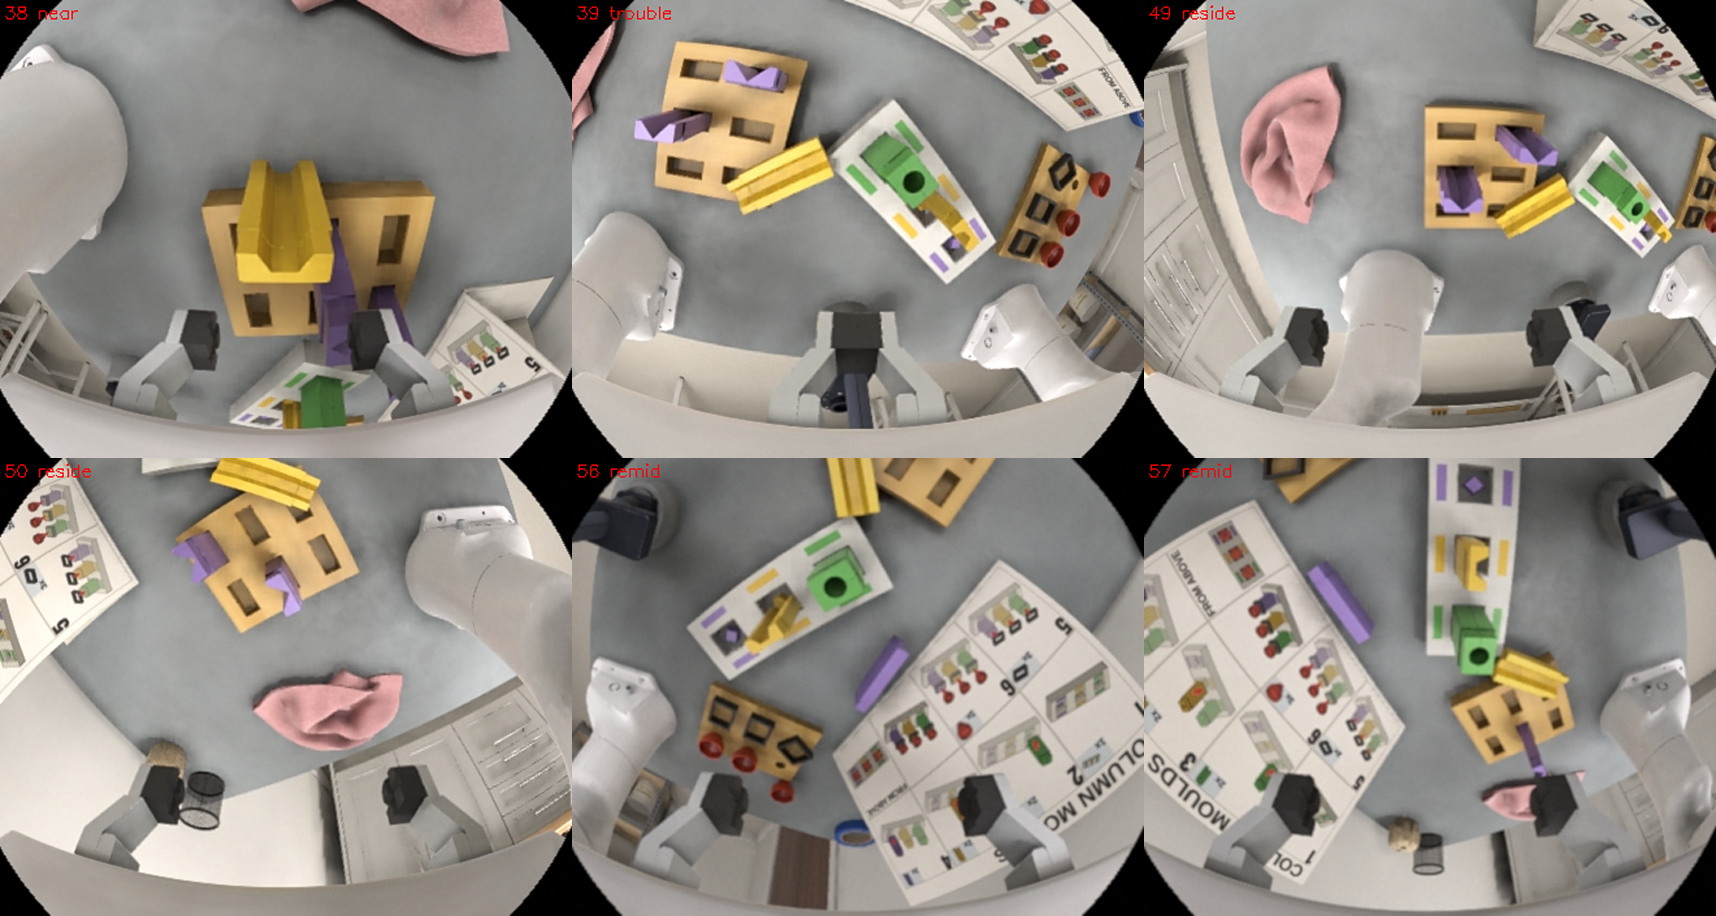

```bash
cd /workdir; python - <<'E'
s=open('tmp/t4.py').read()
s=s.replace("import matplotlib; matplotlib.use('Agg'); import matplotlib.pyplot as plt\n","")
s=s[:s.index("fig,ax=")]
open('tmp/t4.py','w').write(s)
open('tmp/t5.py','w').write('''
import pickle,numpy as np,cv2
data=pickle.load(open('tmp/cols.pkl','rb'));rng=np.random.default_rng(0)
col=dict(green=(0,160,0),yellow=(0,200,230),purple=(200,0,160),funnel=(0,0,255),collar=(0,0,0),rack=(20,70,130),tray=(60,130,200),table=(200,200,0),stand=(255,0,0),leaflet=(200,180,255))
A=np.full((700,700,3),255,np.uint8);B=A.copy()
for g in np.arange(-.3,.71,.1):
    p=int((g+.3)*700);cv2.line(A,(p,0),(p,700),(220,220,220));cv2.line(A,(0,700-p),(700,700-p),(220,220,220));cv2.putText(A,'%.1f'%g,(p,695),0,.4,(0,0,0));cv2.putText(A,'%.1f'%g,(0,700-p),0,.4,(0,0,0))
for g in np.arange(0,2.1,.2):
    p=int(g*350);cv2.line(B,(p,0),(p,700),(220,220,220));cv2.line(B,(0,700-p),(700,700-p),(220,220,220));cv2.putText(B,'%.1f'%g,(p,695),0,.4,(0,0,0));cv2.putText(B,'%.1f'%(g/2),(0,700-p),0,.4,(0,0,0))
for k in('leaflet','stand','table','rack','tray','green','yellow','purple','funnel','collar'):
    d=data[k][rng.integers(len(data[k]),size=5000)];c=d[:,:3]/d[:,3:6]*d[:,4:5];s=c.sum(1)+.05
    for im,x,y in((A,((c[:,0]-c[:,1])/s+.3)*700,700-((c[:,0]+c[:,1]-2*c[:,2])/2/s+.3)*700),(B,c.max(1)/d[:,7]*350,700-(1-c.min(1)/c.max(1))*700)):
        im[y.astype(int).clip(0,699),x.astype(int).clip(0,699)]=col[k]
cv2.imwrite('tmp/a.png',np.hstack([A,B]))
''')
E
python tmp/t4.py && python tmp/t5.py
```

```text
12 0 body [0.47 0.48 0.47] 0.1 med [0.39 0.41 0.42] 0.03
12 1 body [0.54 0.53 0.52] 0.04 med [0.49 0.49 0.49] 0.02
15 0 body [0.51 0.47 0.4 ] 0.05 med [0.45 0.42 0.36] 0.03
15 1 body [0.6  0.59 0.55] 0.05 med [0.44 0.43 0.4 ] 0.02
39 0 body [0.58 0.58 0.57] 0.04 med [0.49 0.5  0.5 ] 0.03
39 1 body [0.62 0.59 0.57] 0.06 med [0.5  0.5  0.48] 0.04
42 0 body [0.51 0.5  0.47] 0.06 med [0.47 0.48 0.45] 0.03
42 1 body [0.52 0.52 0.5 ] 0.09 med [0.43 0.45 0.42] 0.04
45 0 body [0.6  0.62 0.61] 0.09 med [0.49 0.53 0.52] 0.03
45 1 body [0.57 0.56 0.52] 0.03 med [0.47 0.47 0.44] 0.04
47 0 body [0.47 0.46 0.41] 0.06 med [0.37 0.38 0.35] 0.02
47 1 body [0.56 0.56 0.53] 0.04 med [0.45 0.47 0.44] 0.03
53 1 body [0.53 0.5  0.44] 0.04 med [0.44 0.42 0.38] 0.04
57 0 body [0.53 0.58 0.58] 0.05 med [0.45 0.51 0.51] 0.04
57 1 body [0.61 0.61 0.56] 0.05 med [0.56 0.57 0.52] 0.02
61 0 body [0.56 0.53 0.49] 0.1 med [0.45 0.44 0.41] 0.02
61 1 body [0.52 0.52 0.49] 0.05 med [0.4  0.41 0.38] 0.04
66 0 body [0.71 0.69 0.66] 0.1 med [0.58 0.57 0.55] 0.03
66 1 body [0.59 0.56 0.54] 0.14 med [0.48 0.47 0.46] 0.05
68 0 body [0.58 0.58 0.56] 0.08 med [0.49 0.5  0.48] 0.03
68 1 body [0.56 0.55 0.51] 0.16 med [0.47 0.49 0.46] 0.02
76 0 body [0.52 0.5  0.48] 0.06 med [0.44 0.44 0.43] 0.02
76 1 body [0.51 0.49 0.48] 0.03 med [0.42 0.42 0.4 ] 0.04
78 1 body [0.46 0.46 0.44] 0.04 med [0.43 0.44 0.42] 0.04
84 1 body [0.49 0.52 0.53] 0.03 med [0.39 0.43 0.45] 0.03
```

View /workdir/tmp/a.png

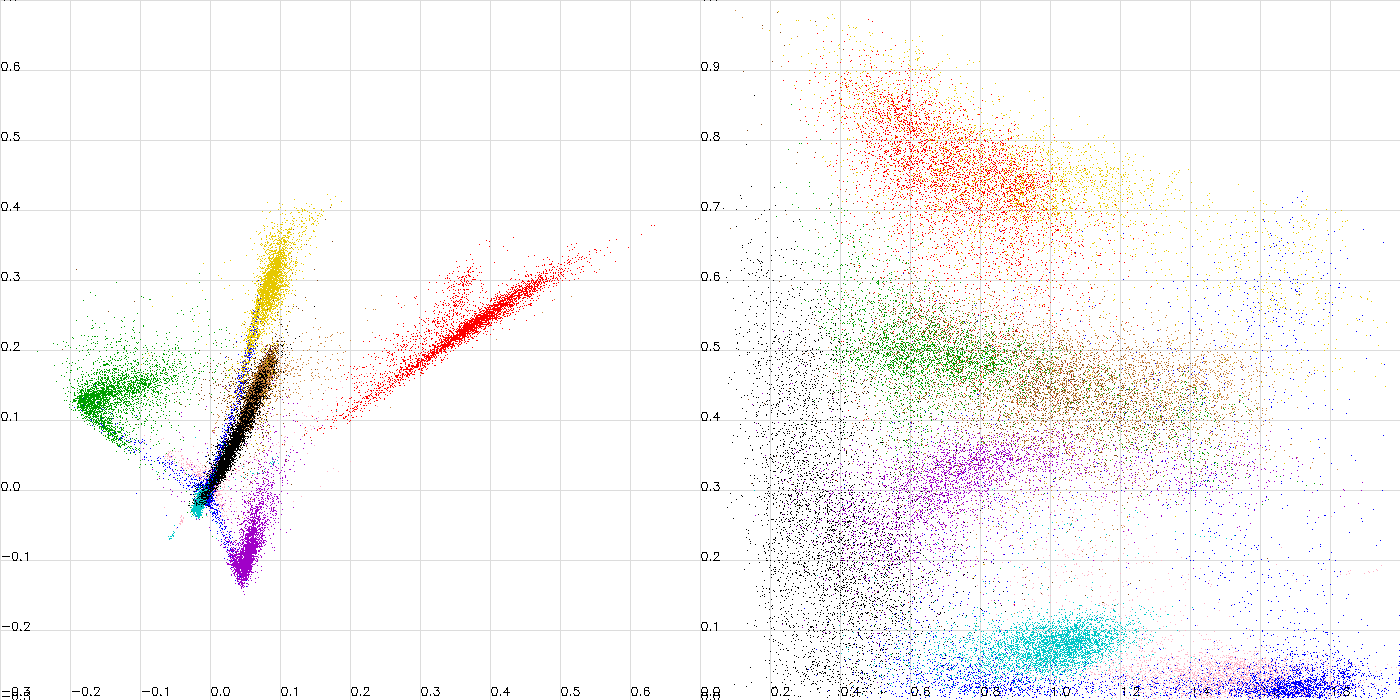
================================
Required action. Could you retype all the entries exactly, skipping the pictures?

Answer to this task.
```bash
cd /workdir; python - <<'E'
s=open('tmp/t4.py').read()
s=s.replace("import matplotlib; matplotlib.use('Agg'); import matplotlib.pyplot as plt\n","")
s=s[:s.index("fig,ax=")]
open('tmp/t4.py','w').write(s)
open('tmp/t5.py','w').write('''
import pickle,numpy as np,cv2
data=pickle.load(open('tmp/cols.pkl','rb'));rng=np.random.default_rng(0)
col=dict(green=(0,160,0),yellow=(0,200,230),purple=(200,0,160),funnel=(0,0,255),collar=(0,0,0),rack=(20,70,130),tray=(60,130,200),table=(200,200,0),stand=(255,0,0),leaflet=(200,180,255))
A=np.full((700,700,3),255,np.uint8);B=A.copy()
for g in np.arange(-.3,.71,.1):
    p=int((g+.3)*700);cv2.line(A,(p,0),(p,700),(220,220,220));cv2.line(A,(0,700-p),(700,700-p),(220,220,220));cv2.putText(A,'%.1f'%g,(p,695),0,.4,(0,0,0));cv2.putText(A,'%.1f'%g,(0,700-p),0,.4,(0,0,0))
for g in np.arange(0,2.1,.2):
    p=int(g*350);cv2.line(B,(p,0),(p,700),(220,220,220));cv2.line(B,(0,700-p),(700,700-p),(220,220,220));cv2.putText(B,'%.1f'%g,(p,695),0,.4,(0,0,0));cv2.putText(B,'%.1f'%(g/2),(0,700-p),0,.4,(0,0,0))
for k in('leaflet','stand','table','rack','tray','green','yellow','purple','funnel','collar'):
    d=data[k][rng.integers(len(data[k]),size=5000)];c=d[:,:3]/d[:,3:6]*d[:,4:5];s=c.sum(1)+.05
    for im,x,y in((A,((c[:,0]-c[:,1])/s+.3)*700,700-((c[:,0]+c[:,1]-2*c[:,2])/2/s+.3)*700),(B,c.max(1)/d[:,7]*350,700-(1-c.min(1)/c.max(1))*700)):
        im[y.astype(int).clip(0,699),x.astype(int).clip(0,699)]=col[k]
cv2.imwrite('tmp/a.png',np.hstack([A,B]))
''')
E
python tmp/t4.py && python tmp/t5.py
```

```text
12 0 body [0.47 0.48 0.47] 0.1 med [0.39 0.41 0.42] 0.03
12 1 body [0.54 0.53 0.52] 0.04 med [0.49 0.49 0.49] 0.02
15 0 body [0.51 0.47 0.4 ] 0.05 med [0.45 0.42 0.36] 0.03
15 1 body [0.6  0.59 0.55] 0.05 med [0.44 0.43 0.4 ] 0.02
39 0 body [0.58 0.58 0.57] 0.04 med [0.49 0.5  0.5 ] 0.03
39 1 body [0.62 0.59 0.57] 0.06 med [0.5  0.5  0.48] 0.04
42 0 body [0.51 0.5  0.47] 0.06 med [0.47 0.48 0.45] 0.03
42 1 body [0.52 0.52 0.5 ] 0.09 med [0.43 0.45 0.42] 0.04
45 0 body [0.6  0.62 0.61] 0.09 med [0.49 0.53 0.52] 0.03
45 1 body [0.57 0.56 0.52] 0.03 med [0.47 0.47 0.44] 0.04
47 0 body [0.47 0.46 0.41] 0.06 med [0.37 0.38 0.35] 0.02
47 1 body [0.56 0.56 0.53] 0.04 med [0.45 0.47 0.44] 0.03
53 1 body [0.53 0.5  0.44] 0.04 med [0.44 0.42 0.38] 0.04
57 0 body [0.53 0.58 0.58] 0.05 med [0.45 0.51 0.51] 0.04
57 1 body [0.61 0.61 0.56] 0.05 med [0.56 0.57 0.52] 0.02
61 0 body [0.56 0.53 0.49] 0.1 med [0.45 0.44 0.41] 0.02
61 1 body [0.52 0.52 0.49] 0.05 med [0.4  0.41 0.38] 0.04
66 0 body [0.71 0.69 0.66] 0.1 med [0.58 0.57 0.55] 0.03
66 1 body [0.59 0.56 0.54] 0.14 med [0.48 0.47 0.46] 0.05
68 0 body [0.58 0.58 0.56] 0.08 med [0.49 0.5  0.48] 0.03
68 1 body [0.56 0.55 0.51] 0.16 med [0.47 0.49 0.46] 0.02
76 0 body [0.52 0.5  0.48] 0.06 med [0.44 0.44 0.43] 0.02
76 1 body [0.51 0.49 0.48] 0.03 med [0.42 0.42 0.4 ] 0.04
78 1 body [0.46 0.46 0.44] 0.04 med [0.43 0.44 0.42] 0.04
84 1 body [0.49 0.52 0.53] 0.03 med [0.39 0.43 0.45] 0.03
```

View /workdir/tmp/a.png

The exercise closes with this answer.